Contudo, essa maneira de observar os fatos evidencia o que o sujeito leva no coração. Ou seja, a malícia está no olhar daquele que consegue ver perversidade em tudo, e, consequentemente, dá à maldade a elevação que ela não possui, e retira do Bem o crédito da grandeza de união que se estabeleceu entre pessoas que jamais se viram ou se conhecerão, mas que nesse momento de grande dor e tristeza, colocaram-se à disposição para ajudar da maneira como podem e com a finalidade de tentar amenizar o sofrimento de tantas famílias.
 Assim ao olharmos o tal cartaz, onde se avista um jovem, vocalista da banda, ao lado da ilustração, permeada pelo fogo, podemos afirmar que o tal anúncio chamava à celebração à vida. Então considerar essa exaltação como um mau agouro é outra ignorância de quem faz uma interpretação equivocada, sem conhecer o quanto esse elemento é necessário à humanidade, já que o fogo é um dos quatro elementos que regem o planeta, sendo considerado um símbolo sagrado em quase todas as religiões: hinduísmo, judaísmo, cristianismo, islamismo...
Assim, aceitar essa teoria ridícula de que Deus teria lançado sua ira sobre aquela casa noturna, certamente é a maior blasfêmia que se levanta contra a maior e mais benevolente entidade do universo. Contudo, não se pode negar que esse deve ser o desejo dos idiotas, infelizes e mal amados, que não conseguem lidar com a própria frustração e que se alimentam da esperança de ver pessoas saudáveis e bem resolvidas “barradas” na porta do paraíso, pelo simples fato de que aqui foram felizes.  Acaso está escrito em algum lugar que a alegria deve ser combatida com castigo divino? Caso isso fosse verdade o carnaval, considerado uma festa pagã, com mulheres desfilando nuas, não sofreria muito maior penalização? E quando um templo ou uma igreja pega fogo, levando vários fiéis à morte, isso também pode ser considerado castigo?

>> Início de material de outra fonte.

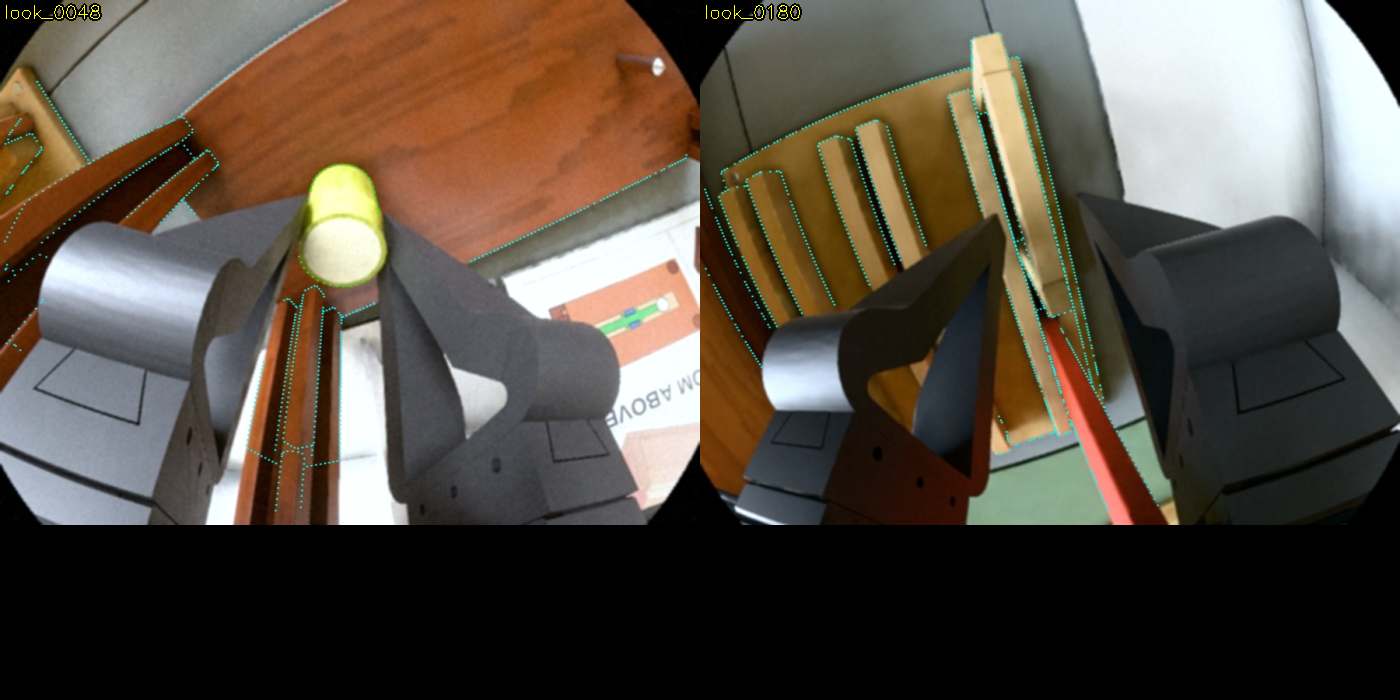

É inacreditável como o homem gosta de manipular e interpretar as leis, até mesmo a Lei Divina, que, segundo a vontade de certos seres humanos, não pode ser universal muito menos democrática, pois o que serve para condenar uns deve isentar outros. "O diabo pode citar as Escrituras quando isso lhe convém." William ShakespeareNenhum mal pode ser convocado ou incitado por corações alegres e bondosos. Assim como não há cartaz algum nesse mundo capaz de provocar tamanha tragédia. Somente a ignorância e a incompetência podem causar tanta dor e sofrimento.